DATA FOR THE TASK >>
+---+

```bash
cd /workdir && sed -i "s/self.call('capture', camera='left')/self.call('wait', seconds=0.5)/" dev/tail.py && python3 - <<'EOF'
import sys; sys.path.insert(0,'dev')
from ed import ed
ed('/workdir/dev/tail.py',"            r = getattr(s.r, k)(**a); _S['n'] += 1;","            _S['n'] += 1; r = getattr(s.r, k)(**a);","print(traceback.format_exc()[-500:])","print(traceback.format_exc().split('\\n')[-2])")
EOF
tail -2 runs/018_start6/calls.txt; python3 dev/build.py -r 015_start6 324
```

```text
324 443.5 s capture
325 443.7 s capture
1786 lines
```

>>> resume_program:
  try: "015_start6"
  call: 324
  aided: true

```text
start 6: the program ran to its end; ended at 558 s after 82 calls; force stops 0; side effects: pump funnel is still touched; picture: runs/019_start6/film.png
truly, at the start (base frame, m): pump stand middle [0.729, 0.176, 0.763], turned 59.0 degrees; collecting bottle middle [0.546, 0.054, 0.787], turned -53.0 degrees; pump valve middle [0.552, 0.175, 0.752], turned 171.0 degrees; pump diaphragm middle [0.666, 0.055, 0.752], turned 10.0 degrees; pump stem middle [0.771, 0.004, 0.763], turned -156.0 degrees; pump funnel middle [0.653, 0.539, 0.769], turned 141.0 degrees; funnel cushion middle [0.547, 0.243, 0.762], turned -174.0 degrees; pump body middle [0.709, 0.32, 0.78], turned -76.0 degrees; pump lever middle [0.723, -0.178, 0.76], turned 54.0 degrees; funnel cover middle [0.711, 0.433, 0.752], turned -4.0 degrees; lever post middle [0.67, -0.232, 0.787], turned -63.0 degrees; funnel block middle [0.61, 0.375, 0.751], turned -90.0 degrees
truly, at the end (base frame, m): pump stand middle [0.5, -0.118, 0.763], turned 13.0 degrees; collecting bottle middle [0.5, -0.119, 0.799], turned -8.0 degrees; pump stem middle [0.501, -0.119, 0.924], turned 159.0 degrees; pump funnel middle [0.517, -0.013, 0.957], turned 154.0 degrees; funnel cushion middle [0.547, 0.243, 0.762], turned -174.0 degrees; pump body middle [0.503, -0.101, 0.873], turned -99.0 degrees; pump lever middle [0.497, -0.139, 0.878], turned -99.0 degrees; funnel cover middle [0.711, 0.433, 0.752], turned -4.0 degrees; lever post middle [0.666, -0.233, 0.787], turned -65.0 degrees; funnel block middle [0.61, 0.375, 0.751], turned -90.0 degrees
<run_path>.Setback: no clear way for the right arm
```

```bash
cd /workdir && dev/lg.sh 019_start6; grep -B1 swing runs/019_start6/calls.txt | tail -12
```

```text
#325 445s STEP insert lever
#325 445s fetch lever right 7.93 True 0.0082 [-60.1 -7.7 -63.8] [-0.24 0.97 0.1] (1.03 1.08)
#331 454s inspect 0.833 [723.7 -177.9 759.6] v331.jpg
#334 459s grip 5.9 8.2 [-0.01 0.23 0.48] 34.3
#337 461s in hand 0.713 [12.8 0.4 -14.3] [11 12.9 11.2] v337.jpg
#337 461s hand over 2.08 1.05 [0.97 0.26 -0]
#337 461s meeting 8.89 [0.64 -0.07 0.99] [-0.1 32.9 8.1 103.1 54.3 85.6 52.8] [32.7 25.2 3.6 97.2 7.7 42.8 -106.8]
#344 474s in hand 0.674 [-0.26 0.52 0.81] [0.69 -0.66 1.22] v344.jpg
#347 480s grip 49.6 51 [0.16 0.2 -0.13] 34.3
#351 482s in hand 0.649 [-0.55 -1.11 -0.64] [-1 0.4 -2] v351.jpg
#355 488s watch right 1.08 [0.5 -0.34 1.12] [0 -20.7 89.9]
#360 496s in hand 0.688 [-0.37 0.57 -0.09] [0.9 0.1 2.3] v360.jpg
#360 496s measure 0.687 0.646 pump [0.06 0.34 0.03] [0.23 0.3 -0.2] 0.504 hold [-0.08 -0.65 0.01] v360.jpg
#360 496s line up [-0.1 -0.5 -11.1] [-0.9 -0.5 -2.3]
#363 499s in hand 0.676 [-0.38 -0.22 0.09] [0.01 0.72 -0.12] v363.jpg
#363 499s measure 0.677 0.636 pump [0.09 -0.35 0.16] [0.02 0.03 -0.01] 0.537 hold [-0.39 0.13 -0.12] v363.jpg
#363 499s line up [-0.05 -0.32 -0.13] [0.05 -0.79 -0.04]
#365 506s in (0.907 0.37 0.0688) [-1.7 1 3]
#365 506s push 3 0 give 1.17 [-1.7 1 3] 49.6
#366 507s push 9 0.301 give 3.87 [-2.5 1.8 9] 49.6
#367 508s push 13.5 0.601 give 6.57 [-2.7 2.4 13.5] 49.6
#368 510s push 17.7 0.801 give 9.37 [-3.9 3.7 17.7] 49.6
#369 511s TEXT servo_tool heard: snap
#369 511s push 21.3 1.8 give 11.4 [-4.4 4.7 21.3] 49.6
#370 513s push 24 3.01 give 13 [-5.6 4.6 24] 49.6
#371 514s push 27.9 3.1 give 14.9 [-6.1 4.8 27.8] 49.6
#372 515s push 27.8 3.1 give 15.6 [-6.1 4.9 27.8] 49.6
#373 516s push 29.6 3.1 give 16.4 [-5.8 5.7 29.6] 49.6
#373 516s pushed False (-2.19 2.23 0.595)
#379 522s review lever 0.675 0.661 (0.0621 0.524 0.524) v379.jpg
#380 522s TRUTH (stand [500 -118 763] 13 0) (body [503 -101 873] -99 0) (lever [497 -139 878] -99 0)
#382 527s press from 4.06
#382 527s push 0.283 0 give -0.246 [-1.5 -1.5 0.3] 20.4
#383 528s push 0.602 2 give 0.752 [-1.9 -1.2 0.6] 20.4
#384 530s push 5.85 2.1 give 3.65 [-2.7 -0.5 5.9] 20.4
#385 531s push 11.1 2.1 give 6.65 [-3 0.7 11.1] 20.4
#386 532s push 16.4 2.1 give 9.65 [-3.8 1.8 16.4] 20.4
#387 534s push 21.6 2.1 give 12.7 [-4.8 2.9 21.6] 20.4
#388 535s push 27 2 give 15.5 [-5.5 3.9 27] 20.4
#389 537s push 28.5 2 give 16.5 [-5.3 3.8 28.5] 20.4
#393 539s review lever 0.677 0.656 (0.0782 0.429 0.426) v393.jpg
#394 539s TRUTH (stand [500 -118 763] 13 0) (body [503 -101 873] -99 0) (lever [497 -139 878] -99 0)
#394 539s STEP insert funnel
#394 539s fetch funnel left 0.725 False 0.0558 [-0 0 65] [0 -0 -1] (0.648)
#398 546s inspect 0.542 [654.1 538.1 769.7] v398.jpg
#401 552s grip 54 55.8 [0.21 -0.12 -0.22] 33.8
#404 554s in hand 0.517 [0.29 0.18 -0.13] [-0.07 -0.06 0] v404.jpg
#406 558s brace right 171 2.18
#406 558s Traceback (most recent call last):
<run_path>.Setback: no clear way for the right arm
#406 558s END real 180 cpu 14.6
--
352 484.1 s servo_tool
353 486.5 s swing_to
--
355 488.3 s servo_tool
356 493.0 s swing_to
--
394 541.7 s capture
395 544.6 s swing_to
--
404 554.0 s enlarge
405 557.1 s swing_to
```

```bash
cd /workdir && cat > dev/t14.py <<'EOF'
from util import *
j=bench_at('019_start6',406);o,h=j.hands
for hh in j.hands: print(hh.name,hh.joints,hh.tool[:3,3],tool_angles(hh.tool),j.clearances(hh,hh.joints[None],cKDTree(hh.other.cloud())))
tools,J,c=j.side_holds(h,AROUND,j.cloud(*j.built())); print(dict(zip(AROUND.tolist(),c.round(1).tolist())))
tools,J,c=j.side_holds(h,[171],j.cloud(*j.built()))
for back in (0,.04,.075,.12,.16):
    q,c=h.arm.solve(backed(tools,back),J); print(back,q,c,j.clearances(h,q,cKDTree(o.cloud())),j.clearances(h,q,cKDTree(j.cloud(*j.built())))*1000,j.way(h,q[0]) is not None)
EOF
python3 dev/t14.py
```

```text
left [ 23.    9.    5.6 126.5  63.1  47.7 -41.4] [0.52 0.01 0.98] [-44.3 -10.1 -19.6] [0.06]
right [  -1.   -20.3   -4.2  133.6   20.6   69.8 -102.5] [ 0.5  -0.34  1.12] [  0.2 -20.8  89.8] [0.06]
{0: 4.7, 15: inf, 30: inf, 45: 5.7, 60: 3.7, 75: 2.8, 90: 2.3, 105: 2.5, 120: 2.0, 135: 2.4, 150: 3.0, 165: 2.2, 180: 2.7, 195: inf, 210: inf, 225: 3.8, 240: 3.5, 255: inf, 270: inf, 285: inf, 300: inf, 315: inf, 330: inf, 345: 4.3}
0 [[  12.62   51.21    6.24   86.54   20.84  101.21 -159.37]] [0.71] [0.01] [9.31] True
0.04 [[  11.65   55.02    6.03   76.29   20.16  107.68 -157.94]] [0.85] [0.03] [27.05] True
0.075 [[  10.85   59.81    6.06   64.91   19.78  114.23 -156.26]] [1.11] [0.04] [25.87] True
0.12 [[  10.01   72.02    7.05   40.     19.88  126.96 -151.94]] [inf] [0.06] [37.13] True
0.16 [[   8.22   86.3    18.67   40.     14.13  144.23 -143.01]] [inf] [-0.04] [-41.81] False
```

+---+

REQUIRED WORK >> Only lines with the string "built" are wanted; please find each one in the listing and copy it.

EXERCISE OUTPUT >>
tools,J,c=j.side_holds(h,AROUND,j.cloud(*j.built())); print(dict(zip(AROUND.tolist(),c.round(1).tolist())))
tools,J,c=j.side_holds(h,[171],j.cloud(*j.built()))
    q,c=h.arm.solve(backed(tools,back),J); print(back,q,c,j.clearances(h,q,cKDTree(o.cloud())),j.clearances(h,q,cKDTree(j.cloud(*j.built())))*1000,j.way(h,q[0]) is not None)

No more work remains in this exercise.